Tao Yusha, Tang Weiming, Fajardo Emmanuel, Cheng Mengyuan, He Shiyi, Bissram Jennifer S, Hiebert Lindsey, Ward John W, Chou Roger, Rodríguez-Frías Francisco, Easterbrook Philippa, Tucker Joseph D
Dermatology Hospital of South Medical University, Guangzhou, China.
University of North Carolina Project-China, Guangzhou, China.
Clin Infect Dis. 2023 Oct 13;77(8):1137-1156. doi: 10.1093/cid/ciad126.
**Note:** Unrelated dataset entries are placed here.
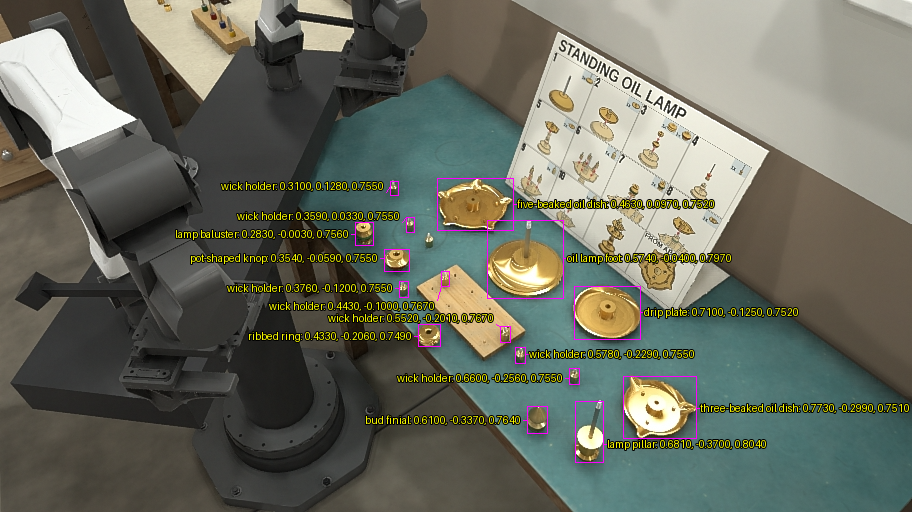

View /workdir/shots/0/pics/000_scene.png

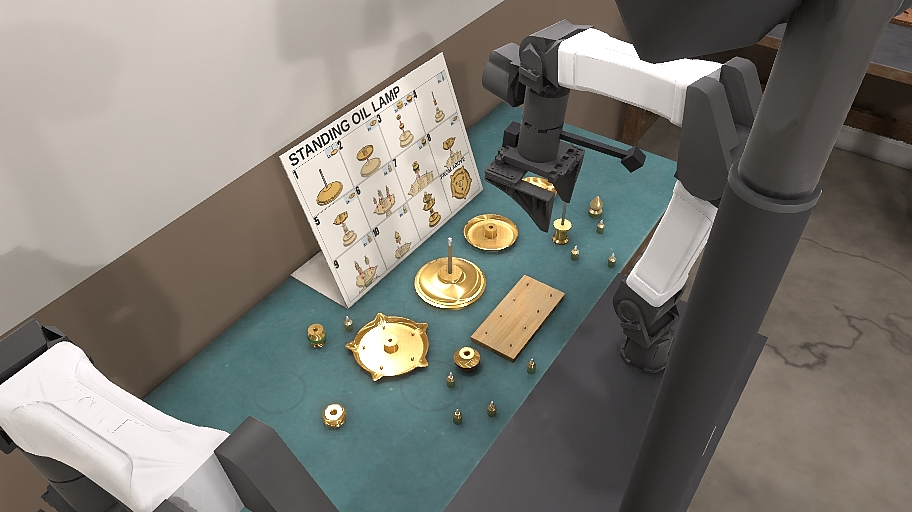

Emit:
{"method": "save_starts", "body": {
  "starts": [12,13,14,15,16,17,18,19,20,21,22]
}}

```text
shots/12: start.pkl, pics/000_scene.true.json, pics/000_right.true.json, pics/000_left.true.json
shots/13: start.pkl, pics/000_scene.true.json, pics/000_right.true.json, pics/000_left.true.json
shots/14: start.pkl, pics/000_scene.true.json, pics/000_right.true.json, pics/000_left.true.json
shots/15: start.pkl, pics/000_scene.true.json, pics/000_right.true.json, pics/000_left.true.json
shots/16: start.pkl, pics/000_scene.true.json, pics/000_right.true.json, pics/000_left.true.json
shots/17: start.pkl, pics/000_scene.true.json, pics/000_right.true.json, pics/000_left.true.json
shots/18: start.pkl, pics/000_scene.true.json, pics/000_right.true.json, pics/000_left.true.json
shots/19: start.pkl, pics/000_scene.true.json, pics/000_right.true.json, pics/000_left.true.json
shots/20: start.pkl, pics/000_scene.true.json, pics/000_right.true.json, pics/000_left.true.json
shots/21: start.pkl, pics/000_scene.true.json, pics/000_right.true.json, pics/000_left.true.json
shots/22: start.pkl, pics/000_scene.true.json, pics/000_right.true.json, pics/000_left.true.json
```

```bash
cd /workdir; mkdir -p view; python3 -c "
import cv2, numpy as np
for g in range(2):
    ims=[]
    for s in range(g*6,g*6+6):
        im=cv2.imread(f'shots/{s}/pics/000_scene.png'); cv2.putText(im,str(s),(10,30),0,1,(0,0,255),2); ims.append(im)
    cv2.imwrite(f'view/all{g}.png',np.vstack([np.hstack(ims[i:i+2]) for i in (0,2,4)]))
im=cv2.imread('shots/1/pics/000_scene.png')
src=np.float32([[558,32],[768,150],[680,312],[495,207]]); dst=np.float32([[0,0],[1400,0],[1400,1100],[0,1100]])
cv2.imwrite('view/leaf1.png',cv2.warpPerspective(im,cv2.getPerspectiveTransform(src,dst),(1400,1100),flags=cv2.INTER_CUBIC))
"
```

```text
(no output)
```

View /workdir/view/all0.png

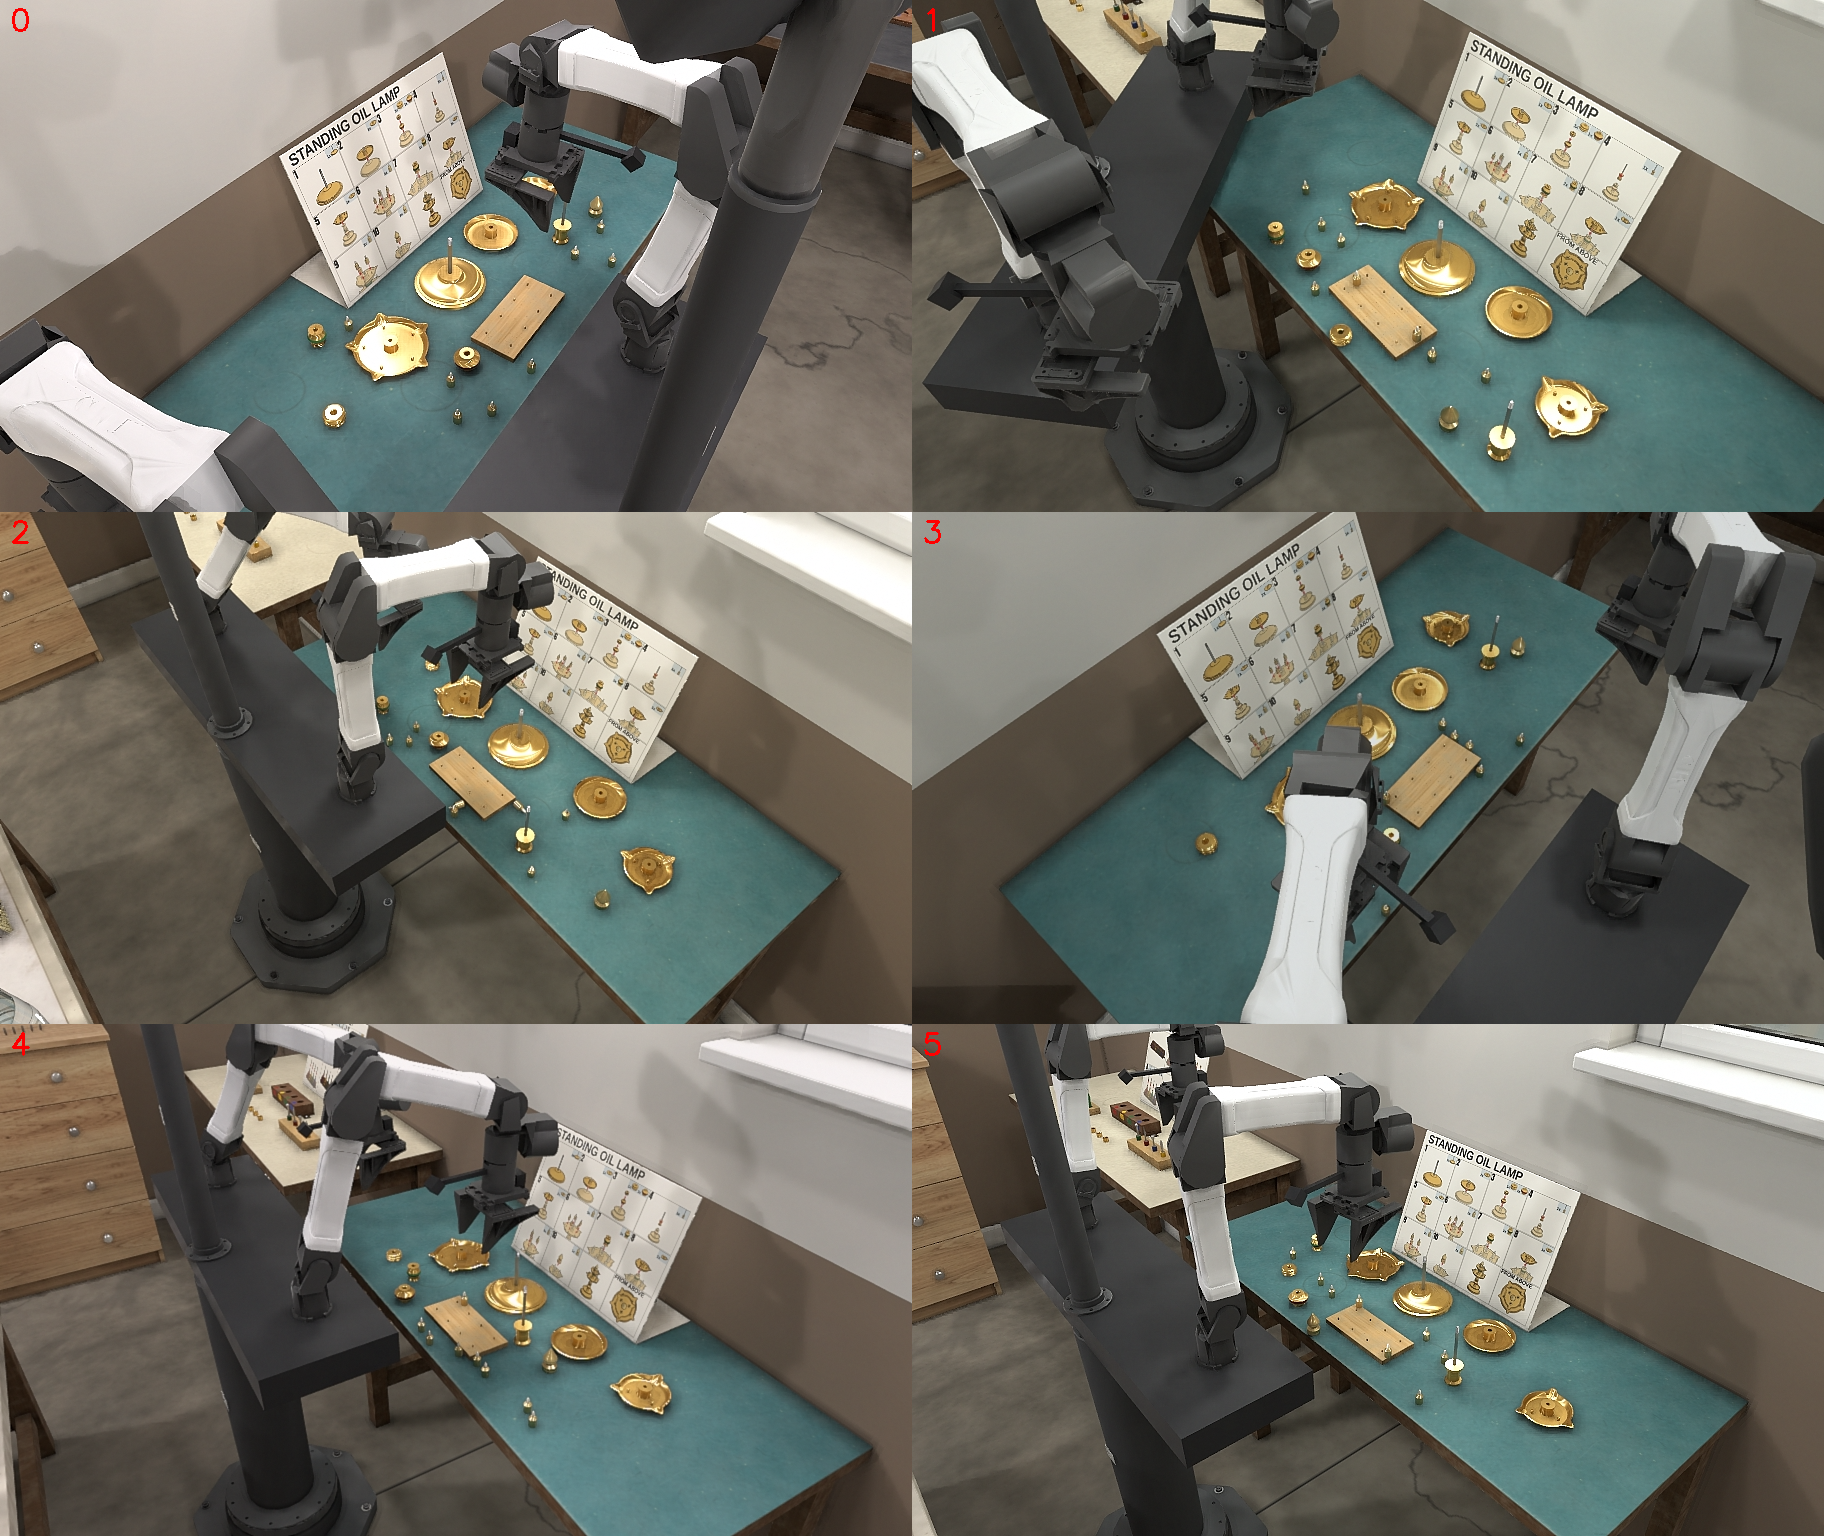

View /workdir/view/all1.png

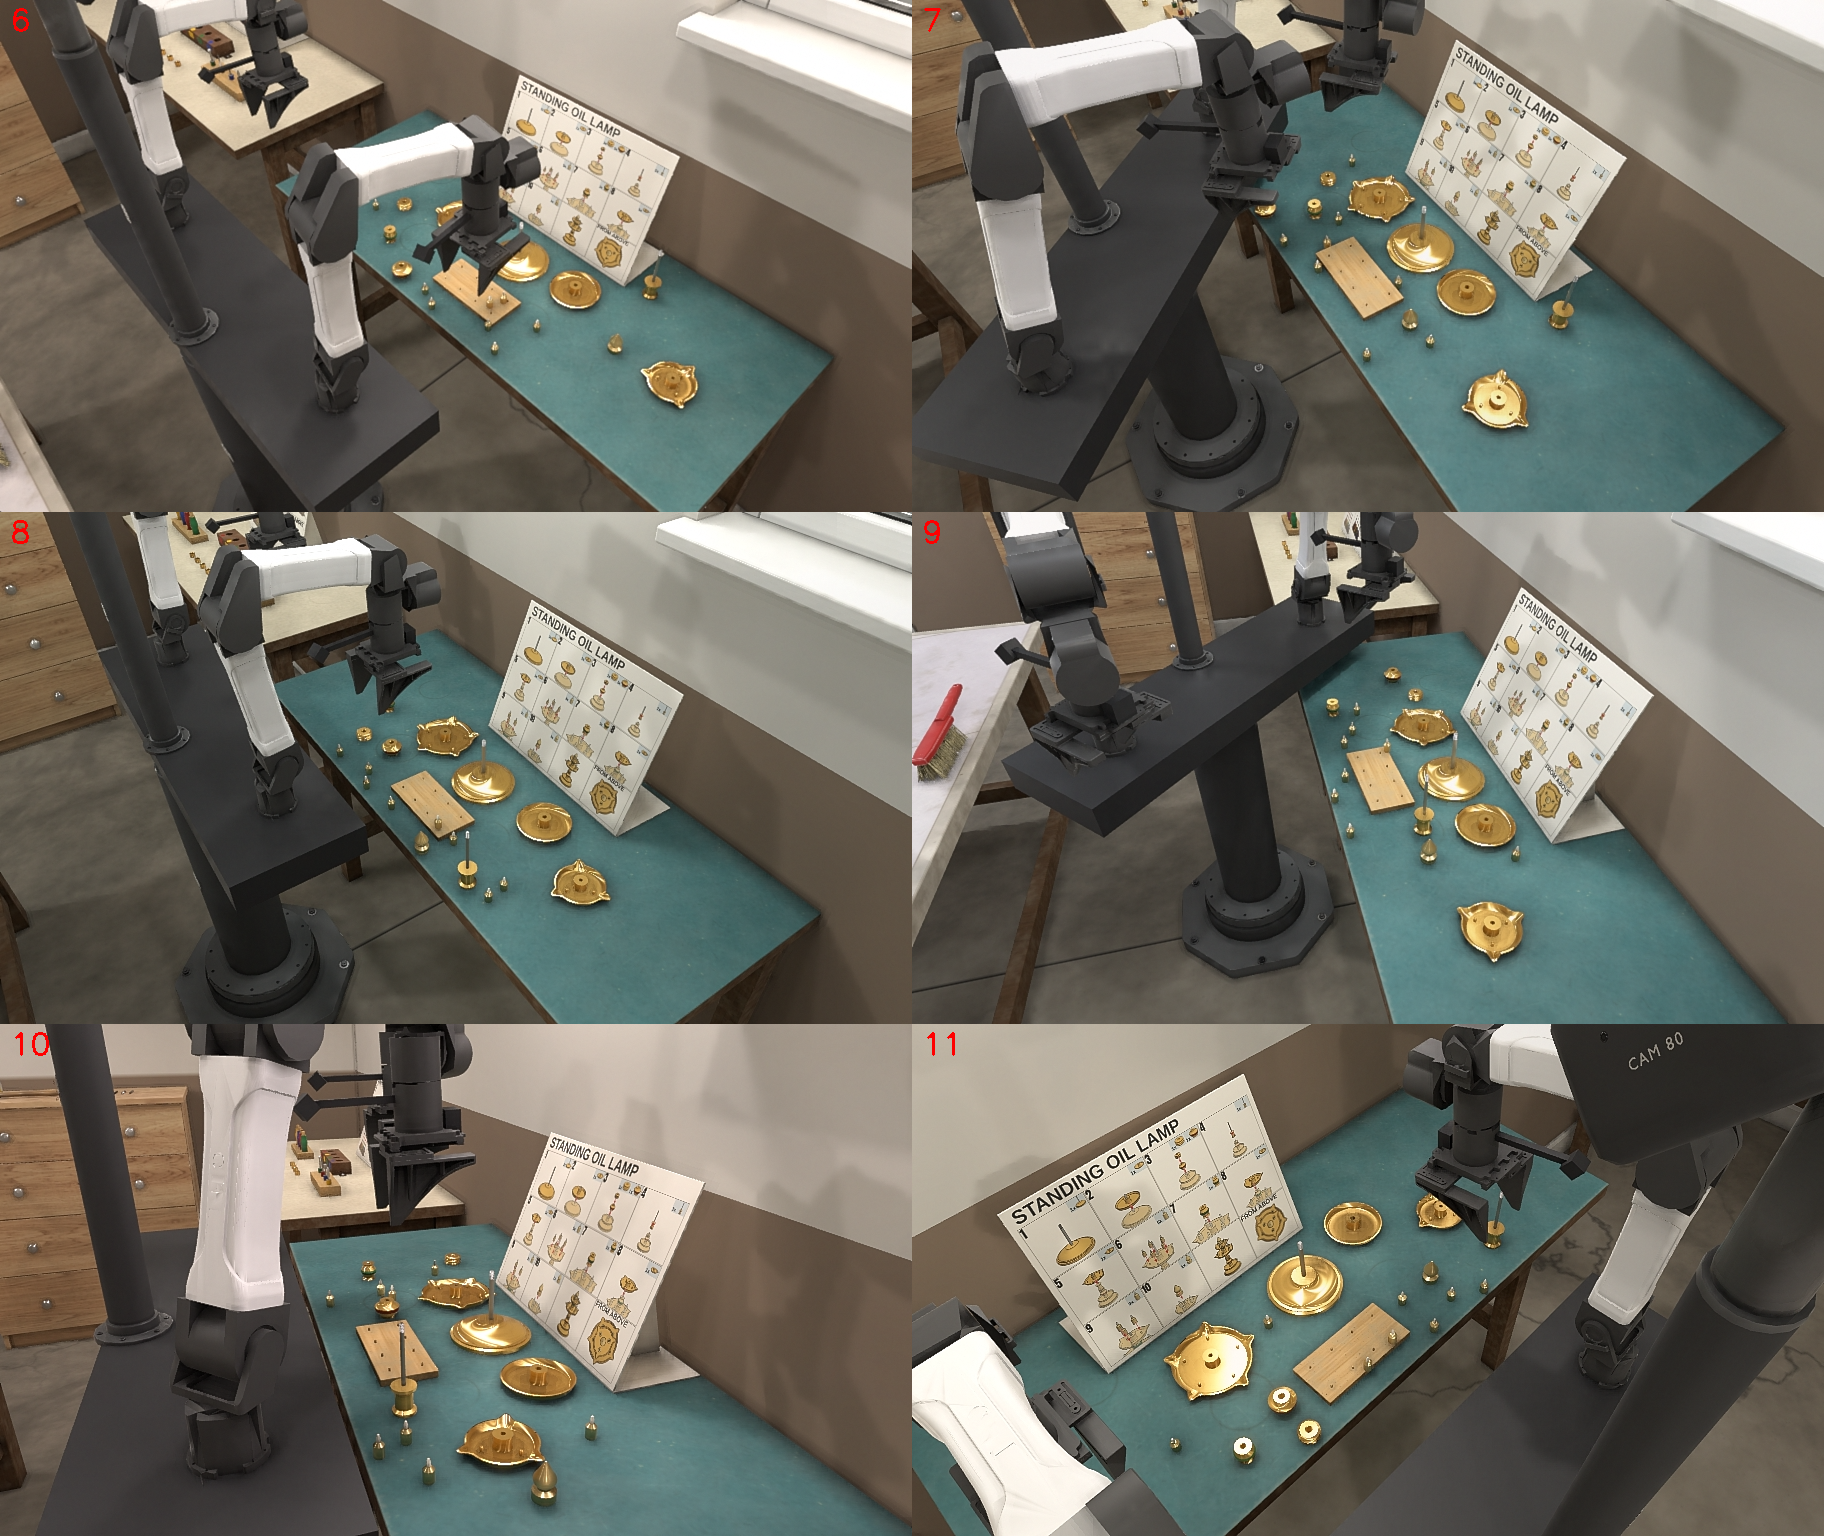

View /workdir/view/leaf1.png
BACKGROUND: Many people who have a positive hepatitis C virus (HCV) antibody (Ab) test never receive a confirmatory HCV RNA viral load (VL) test. Reflex VL testing may help address this problem. We undertook a systematic review to evaluate the effectiveness of reflex VL testing compared with standard nonreflex approaches on outcomes across the HCV care cascade. METHODS: We searched 4 databases for studies that examined laboratory-based reflex or clinic-based reflex VL testing approaches, with or without a nonreflex comparator, and had data on the uptake of HCV RNA VL test and treatment initiation and turnaround time between Ab and VL testing. Both laboratory- and clinic-based reflex VL testing involve only a single clinic visit. Summary estimates were calculated using random-effects meta-analyses. RESULTS: Fifty-one studies were included (32 laboratory-based and 19 clinic-based reflex VL testing). Laboratory-based reflex VL testing increased HCV VL test uptake versus nonreflex testing (RR: 1.35; 95% CI: 1.16-1.58) and may improve linkage to care among people with a positive HCV RNA test (RR: 1.47; 95% CI: .81-2.67) and HCV treatment initiation (RR: 1.03; 95% CI: .46-2.32). The median time between Ab and VL test was <1 day for all laboratory-based reflex studies and 0-5 days for 13 clinic-based reflex testing. CONCLUSIONS: Laboratory-based and clinic-based HCV reflex VL testing increased uptake and reduced time to HCV VL testing and may increase HCV linkage to care. The World Health Organization now recommends reflex VL testing as an additional strategy to promote access to HCV VL testing and treatment. CLINICAL TRIALS REGISTRATION: PROSPERO CRD42021283822.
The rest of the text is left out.